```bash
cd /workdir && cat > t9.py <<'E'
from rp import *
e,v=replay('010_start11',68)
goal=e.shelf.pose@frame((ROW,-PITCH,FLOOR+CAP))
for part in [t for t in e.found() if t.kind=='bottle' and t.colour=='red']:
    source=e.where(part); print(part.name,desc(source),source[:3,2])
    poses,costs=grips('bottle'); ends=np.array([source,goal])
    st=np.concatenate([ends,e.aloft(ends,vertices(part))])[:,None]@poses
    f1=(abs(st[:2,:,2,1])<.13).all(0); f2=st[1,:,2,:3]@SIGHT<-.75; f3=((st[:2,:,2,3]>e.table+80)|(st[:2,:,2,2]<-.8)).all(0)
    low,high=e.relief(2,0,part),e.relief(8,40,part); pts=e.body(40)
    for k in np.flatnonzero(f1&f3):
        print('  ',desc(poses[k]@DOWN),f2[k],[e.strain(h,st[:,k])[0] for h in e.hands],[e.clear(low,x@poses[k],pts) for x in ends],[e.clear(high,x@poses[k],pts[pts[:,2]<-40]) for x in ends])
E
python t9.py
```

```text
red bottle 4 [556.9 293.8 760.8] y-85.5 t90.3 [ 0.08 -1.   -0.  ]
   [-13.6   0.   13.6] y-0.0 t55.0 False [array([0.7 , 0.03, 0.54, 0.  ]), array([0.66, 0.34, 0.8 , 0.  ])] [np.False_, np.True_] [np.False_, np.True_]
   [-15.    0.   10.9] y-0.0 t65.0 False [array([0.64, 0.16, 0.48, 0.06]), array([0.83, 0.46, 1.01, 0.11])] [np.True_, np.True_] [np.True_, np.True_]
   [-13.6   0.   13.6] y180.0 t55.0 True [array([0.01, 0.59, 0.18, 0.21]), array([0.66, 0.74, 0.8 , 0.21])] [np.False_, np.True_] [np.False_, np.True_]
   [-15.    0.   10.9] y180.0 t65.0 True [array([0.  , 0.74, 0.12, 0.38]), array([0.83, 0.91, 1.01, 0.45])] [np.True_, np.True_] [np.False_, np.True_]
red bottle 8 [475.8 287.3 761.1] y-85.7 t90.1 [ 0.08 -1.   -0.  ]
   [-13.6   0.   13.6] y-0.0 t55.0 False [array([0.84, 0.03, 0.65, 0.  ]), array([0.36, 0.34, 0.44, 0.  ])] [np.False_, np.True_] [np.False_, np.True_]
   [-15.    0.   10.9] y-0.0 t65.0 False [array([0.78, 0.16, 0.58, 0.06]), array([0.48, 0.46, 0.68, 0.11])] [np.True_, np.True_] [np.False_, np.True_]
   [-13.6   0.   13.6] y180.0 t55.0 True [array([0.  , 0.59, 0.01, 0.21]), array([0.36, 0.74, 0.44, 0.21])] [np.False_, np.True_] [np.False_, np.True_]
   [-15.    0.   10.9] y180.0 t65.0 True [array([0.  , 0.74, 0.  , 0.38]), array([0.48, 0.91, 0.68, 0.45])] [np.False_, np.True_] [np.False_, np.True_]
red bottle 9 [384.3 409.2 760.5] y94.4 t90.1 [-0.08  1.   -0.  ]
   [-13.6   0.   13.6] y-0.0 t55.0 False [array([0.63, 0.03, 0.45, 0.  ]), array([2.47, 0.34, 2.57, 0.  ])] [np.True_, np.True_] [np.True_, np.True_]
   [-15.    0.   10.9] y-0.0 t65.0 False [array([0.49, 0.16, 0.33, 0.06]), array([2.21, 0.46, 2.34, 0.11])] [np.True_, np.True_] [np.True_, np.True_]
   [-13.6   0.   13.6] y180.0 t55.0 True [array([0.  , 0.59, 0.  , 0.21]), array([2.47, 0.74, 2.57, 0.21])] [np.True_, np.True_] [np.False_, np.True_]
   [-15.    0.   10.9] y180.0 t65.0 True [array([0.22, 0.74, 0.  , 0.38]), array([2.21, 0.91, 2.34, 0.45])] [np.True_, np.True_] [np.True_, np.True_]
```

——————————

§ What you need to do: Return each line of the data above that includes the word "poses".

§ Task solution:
    poses,costs=grips('bottle'); ends=np.array([source,goal])
    st=np.concatenate([ends,e.aloft(ends,vertices(part))])[:,None]@poses
        print('  ',desc(poses[k]@DOWN),f2[k],[e.strain(h,st[:,k])[0] for h in e.hands],[e.clear(low,x@poses[k],pts) for x in ends],[e.clear(high,x@poses[k],pts[pts[:,2]<-40]) for x in ends])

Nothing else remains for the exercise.